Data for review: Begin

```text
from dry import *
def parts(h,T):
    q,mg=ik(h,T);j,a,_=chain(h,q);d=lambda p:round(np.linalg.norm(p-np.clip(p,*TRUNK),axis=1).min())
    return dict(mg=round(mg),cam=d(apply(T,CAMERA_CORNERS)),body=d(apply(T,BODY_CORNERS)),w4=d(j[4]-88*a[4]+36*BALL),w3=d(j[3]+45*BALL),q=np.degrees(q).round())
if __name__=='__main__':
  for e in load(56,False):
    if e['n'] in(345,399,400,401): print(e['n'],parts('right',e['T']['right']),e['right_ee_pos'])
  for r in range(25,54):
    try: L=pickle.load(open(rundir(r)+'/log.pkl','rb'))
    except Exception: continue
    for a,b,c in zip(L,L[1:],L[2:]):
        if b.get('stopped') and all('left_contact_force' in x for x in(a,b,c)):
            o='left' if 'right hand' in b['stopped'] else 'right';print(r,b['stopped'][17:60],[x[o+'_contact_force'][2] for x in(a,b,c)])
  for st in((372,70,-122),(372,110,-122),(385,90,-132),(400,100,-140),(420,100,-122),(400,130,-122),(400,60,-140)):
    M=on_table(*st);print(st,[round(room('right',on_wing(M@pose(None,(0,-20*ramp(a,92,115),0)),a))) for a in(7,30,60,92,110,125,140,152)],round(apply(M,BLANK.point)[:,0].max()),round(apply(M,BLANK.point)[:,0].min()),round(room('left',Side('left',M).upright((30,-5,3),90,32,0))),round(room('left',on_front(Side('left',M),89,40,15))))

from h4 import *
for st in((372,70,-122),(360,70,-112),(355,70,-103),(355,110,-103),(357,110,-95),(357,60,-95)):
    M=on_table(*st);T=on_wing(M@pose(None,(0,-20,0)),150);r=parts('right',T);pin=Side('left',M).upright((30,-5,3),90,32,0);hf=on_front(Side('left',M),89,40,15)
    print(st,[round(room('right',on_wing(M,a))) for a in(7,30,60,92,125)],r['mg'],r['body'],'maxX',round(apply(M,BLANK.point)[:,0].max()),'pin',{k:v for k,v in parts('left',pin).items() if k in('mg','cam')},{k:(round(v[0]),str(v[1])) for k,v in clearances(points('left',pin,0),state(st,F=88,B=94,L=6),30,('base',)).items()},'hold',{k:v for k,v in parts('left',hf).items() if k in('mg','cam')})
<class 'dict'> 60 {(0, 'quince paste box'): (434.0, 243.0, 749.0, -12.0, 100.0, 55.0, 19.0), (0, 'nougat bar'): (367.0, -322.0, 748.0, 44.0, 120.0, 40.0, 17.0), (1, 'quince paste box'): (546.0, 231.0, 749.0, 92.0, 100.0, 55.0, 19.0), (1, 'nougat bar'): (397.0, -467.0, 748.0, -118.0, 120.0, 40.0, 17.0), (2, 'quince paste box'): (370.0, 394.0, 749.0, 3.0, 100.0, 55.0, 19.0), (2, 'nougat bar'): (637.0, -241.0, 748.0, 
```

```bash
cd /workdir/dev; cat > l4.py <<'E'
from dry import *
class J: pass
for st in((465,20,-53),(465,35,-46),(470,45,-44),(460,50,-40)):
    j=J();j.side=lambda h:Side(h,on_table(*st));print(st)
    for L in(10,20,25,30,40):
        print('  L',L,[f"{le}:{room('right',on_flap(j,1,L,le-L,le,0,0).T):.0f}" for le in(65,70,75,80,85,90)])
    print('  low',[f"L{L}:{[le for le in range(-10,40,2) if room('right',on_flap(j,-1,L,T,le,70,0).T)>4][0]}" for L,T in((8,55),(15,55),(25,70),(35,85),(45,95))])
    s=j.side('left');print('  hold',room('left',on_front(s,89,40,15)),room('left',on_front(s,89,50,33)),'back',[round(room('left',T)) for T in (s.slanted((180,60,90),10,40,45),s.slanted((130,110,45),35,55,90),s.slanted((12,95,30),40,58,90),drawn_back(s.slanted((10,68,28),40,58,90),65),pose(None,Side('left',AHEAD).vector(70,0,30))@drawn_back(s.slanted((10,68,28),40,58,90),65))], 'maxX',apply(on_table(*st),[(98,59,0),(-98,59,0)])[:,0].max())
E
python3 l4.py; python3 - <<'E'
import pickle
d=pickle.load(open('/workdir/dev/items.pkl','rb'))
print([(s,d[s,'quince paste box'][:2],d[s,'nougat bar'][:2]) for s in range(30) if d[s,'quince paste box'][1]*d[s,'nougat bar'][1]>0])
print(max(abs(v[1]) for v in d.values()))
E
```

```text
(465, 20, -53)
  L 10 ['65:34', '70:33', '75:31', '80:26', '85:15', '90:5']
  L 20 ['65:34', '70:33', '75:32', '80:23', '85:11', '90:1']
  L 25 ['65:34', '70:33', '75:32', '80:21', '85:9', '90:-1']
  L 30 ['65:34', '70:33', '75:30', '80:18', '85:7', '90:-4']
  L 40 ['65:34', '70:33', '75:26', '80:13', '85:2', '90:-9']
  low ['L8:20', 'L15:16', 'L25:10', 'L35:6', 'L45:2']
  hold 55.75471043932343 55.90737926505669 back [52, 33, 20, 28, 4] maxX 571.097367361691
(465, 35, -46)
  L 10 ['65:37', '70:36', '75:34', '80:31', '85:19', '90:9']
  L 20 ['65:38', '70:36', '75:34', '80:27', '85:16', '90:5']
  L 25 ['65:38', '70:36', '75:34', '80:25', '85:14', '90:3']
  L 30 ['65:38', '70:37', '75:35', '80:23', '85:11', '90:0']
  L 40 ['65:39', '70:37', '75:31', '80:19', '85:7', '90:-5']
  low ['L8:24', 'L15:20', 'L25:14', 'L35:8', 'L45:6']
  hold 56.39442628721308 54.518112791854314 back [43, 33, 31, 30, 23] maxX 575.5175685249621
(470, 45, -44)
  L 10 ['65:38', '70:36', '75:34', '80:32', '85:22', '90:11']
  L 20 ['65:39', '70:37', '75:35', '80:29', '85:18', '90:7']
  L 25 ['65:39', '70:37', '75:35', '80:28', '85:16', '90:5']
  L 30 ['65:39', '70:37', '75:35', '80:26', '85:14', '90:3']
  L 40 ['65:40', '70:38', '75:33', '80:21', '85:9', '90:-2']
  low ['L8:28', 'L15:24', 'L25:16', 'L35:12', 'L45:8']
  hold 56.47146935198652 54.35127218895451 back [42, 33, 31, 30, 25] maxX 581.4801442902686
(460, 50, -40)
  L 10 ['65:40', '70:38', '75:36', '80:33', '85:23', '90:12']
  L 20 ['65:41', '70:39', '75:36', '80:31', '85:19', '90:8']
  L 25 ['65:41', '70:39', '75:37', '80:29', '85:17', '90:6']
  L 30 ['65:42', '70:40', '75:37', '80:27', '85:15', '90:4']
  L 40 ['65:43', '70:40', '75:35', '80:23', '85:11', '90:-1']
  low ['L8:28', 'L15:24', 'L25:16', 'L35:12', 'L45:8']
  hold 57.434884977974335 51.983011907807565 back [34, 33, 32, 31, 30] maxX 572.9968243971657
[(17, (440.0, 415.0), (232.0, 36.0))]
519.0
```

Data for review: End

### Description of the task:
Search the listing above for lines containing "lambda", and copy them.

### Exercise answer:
    q,mg=ik(h,T);j,a,_=chain(h,q);d=lambda p:round(np.linalg.norm(p-np.clip(p,*TRUNK),axis=1).min())
    j=J();j.side=lambda h:Side(h,on_table(*st));print(st)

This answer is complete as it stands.